Market Commentary: Billionaire’s Top Holding Will Shock You
Imagine being a billionaire and having to build a portfolio that will stand the test of time. How many stocks would you pick and how much would you put into teach of them? If you’re Nelson Peltz with $6 billion of capital under management the answer is 40.5% in a single stock.
Rounding out his portfolio are just 7 other holdings, suggesting that, when Peltz invests, he goes all in on a few positions that he has strong conviction on. But one stock above all has grabbed his attention and that’s the one we’ll focus on today. It’s Mickey’s Mouse House.
Key Points
- Billionaire Nelson Peltz has made a massive single stock bet in his already enormous stock portfolio.
- It’s not clear from a dividend, multiples or valuation perspective that Disney is a screaming buy.
- Peltz appears to have spotted untapped potential in Disney to leverage its brand advantage and Originals catalog to substantially improve financials.
What Does Peltz See?
Nelson Peltz is already the Chairman of the Board of Wendy’s, which represents 21.2% of his portfolio. But his largest stake is Disney, representing almost twice as big a position as any other holding in his portfolio. So what is it that he sees in Disney to warrant so much conviction that it is undervalued?
It’s no secret that Disney has been plagued with controversy, not least in its battles with Florida Governor DeSantis.
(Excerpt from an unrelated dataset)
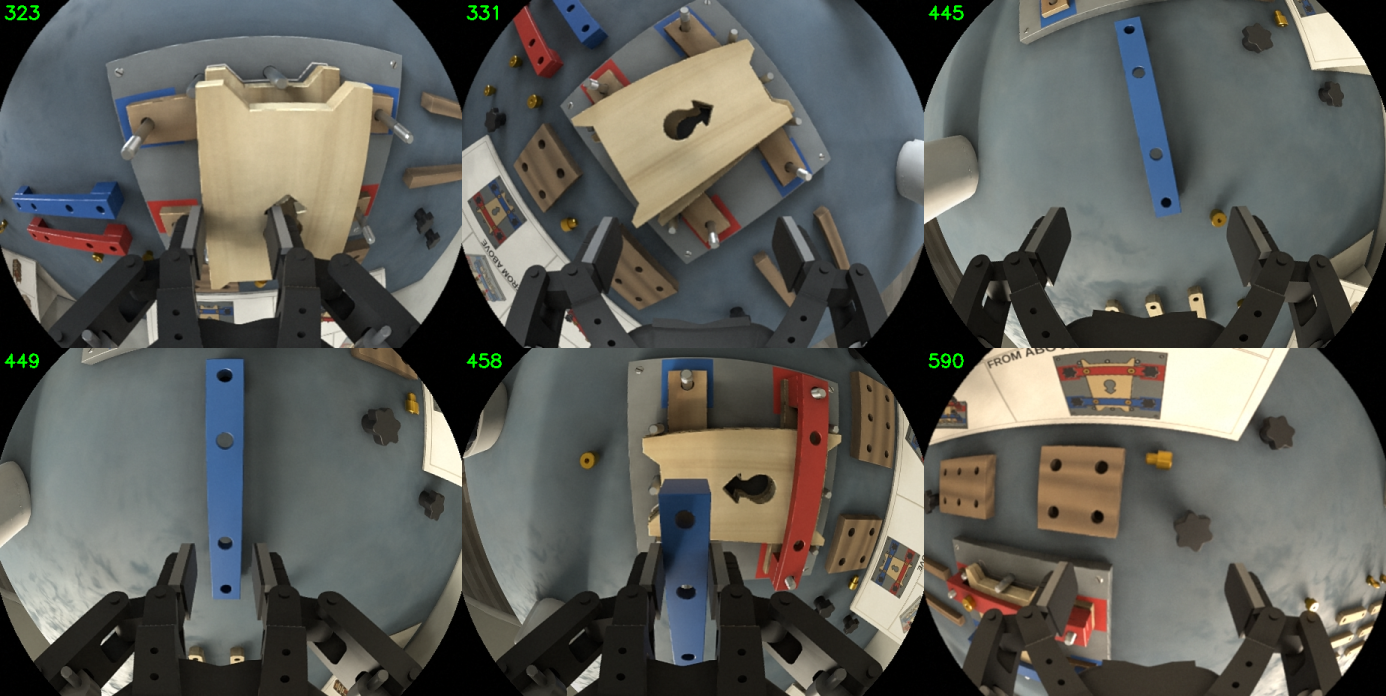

And sentiment has clearly shifted bearish on the stock with 11 analysts revising their guidance lower for the upcoming period.
So too is it hard to make a case that the stock is undervalued on a multiples basis given that the price-to-earnings ratio is 76x.
Even the dividend yield of 0.6% doesn’t make a compelling argument that income-seekers will flock to it anytime soon.
But with a $177 billion market capitalization and among the most prestigious brands in the world, Peltz has sniffed an opportunity. The brand value alone of Disney has been estimated at $49.5 billion according to Statista. So Peltz appears to have identified that the combined operations excluding the brand of Disney are trading at just shy of $130 billion.
Is Disney A Deal?
With revenues of $88.8 billion, Disney is trading at a low multiple to sales and has ample opportunity to squeeze out more profits to its bottom line, which in turn would vastly improve its profitability and cause that sky high P/E ratio to look a whole lot more attractive.
On a valuation basis, a cash flow forecast makes the case for material upside too. Fair value sits at close to $115 per share, though it should be noted that analysts consensus is more pessimistic at $102 per share.
Clearly, where Nelson sees opportunity is not necessarily the fact that Disney appears to be a deal from a cash flows perspective but that its catalog and operations spanning from cruise ships to theme parks holds untapped potential to vastly improve the financials.
The jury is still out on whether Peltz’s bullish investment thesis will play out. But Bob Iger has succeeded in substantially boosting earnings before interest and taxes over the past eight quarters versus the prior eight. If that trend continues, expect Wall Street to get more excited about the prospects of Disney for the long haul, and with those tailwinds Peltz is likely to ride a big winner.